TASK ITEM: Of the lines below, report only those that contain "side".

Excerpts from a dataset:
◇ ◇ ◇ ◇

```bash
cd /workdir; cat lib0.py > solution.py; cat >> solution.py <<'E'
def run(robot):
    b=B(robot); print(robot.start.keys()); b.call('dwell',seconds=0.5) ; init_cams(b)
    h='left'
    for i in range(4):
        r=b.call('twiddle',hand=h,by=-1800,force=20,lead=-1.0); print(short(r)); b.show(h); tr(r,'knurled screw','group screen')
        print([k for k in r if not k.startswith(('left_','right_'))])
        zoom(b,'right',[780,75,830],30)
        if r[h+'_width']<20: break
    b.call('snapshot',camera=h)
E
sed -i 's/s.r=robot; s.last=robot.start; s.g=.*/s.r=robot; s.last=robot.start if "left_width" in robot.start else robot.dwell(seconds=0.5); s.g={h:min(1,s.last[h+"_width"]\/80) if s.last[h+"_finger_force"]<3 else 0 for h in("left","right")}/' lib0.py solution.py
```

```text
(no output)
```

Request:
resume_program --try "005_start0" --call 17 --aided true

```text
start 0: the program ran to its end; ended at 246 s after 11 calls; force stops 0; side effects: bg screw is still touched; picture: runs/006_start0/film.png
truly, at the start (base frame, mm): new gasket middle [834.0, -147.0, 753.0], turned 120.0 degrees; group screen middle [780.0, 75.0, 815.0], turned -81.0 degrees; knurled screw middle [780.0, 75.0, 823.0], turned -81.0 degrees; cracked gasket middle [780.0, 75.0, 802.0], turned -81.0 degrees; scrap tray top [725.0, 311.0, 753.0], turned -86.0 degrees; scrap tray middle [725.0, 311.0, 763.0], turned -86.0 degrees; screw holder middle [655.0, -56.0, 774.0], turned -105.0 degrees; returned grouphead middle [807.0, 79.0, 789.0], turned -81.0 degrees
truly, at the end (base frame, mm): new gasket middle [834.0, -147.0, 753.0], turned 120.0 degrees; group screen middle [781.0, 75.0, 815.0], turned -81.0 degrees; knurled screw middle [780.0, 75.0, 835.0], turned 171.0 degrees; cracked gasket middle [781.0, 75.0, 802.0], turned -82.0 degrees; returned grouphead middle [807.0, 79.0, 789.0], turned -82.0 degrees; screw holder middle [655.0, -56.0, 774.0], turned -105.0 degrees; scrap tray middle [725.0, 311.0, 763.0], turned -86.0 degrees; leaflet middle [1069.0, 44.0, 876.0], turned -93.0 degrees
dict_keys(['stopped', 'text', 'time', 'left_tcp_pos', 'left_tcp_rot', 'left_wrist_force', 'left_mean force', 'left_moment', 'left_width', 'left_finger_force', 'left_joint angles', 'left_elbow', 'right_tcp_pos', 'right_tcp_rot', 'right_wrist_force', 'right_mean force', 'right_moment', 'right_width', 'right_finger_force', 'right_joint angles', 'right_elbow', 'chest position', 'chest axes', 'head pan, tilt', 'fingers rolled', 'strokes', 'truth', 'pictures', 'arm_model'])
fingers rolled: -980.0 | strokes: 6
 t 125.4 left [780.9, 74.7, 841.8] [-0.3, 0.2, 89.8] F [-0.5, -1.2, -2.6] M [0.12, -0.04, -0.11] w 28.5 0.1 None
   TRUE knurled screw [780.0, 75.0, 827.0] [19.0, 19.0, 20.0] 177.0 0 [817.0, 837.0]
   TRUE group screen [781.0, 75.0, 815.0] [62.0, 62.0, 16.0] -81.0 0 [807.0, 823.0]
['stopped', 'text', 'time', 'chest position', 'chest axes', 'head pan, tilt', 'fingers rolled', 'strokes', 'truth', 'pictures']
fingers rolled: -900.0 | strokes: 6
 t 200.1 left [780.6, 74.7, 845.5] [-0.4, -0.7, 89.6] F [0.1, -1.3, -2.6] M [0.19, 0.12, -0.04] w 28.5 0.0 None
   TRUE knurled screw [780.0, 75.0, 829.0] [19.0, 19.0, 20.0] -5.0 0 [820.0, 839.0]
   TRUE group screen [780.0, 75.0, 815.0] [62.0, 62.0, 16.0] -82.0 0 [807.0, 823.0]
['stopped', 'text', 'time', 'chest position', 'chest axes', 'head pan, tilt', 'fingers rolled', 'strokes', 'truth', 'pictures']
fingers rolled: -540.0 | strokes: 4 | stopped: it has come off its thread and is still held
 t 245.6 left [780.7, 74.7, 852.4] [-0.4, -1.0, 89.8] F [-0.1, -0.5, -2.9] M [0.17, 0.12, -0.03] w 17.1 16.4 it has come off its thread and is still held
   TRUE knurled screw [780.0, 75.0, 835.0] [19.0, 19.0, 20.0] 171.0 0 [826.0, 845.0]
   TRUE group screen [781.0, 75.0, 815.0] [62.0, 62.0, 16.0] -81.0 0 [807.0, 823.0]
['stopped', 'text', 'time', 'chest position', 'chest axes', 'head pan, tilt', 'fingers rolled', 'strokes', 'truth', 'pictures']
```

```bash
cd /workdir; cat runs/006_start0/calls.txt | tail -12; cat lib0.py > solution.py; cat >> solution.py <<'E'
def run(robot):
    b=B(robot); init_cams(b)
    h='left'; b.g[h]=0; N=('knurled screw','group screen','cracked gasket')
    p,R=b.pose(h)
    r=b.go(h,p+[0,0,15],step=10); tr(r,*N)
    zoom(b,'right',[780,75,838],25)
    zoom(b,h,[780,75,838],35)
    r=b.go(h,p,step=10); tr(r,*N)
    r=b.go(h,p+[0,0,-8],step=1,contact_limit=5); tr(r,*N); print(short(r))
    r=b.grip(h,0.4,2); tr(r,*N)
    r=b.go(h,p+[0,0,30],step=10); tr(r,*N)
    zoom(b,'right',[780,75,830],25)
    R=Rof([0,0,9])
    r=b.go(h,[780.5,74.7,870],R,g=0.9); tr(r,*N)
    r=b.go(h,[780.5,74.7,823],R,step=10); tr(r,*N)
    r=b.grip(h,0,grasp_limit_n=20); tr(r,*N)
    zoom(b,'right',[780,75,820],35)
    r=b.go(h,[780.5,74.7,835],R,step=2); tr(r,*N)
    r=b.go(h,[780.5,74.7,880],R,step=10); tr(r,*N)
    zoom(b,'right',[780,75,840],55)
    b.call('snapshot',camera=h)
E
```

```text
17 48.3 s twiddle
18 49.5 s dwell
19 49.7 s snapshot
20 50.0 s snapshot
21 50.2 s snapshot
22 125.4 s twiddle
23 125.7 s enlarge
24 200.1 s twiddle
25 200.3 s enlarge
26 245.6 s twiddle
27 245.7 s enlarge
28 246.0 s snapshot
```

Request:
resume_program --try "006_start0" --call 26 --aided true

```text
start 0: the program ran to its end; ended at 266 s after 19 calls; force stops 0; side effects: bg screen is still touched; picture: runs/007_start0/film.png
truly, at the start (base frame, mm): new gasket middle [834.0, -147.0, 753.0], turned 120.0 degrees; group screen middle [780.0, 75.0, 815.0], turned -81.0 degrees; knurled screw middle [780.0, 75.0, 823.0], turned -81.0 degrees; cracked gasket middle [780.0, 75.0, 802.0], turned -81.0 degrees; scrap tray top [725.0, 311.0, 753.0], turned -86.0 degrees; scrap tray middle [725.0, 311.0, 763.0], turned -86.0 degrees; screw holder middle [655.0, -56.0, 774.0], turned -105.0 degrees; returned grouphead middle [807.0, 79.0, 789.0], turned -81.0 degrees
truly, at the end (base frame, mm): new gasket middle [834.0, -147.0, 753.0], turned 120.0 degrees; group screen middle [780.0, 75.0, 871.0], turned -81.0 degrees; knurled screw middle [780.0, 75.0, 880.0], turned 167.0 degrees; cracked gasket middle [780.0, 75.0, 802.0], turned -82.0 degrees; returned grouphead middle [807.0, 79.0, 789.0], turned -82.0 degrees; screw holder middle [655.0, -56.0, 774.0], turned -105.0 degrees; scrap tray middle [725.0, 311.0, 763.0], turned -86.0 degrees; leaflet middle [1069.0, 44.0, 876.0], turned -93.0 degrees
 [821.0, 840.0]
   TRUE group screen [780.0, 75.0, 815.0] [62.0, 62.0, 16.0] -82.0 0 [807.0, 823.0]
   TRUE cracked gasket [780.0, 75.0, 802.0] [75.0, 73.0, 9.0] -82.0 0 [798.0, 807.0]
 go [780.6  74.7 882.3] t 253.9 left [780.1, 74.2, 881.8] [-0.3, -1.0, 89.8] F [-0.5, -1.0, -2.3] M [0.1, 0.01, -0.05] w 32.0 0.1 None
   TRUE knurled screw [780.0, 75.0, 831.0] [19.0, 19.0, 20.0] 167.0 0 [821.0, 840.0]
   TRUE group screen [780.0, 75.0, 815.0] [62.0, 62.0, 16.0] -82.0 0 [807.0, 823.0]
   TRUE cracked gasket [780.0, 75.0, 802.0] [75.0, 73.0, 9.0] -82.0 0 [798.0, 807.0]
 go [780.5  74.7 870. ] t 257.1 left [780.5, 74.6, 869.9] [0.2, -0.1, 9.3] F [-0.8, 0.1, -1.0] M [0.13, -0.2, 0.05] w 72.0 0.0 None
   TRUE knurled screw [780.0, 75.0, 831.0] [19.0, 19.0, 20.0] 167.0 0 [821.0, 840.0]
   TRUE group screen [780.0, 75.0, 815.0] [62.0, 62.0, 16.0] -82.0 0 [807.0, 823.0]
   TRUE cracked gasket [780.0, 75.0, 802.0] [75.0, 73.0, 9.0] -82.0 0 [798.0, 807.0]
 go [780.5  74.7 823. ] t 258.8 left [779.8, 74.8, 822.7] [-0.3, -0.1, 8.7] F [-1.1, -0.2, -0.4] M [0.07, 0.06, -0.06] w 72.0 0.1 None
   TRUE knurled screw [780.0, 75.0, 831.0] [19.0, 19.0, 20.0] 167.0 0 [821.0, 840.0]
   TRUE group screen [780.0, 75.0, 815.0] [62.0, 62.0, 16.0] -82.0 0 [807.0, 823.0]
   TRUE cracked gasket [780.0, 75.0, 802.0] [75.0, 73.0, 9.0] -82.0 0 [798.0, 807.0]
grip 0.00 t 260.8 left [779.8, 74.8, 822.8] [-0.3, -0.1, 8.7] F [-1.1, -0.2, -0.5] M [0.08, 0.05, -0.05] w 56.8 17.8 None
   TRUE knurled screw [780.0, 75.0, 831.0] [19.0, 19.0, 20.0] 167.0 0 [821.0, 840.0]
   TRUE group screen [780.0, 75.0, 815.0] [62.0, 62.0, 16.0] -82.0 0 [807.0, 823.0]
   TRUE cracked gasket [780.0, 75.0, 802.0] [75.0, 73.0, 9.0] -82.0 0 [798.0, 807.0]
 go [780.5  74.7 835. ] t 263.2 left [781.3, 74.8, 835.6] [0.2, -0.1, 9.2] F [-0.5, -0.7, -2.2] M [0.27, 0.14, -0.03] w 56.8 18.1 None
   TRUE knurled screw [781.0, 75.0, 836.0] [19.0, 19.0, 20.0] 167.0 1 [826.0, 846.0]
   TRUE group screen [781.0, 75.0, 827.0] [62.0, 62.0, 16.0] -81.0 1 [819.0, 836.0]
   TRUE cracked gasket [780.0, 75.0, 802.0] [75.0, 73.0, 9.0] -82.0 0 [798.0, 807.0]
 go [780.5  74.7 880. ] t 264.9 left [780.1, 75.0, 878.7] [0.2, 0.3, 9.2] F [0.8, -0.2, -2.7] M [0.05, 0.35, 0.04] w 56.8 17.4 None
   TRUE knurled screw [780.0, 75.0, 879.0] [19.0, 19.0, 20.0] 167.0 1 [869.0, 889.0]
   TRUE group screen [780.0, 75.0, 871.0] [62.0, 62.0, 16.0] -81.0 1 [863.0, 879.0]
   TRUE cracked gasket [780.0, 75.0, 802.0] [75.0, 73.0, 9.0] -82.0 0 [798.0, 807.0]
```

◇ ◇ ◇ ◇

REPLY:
start 0: the program ran to its end; ended at 246 s after 11 calls; force stops 0; side effects: bg screw is still touched; picture: runs/006_start0/film.png
start 0: the program ran to its end; ended at 266 s after 19 calls; force stops 0; side effects: bg screen is still touched; picture: runs/007_start0/film.png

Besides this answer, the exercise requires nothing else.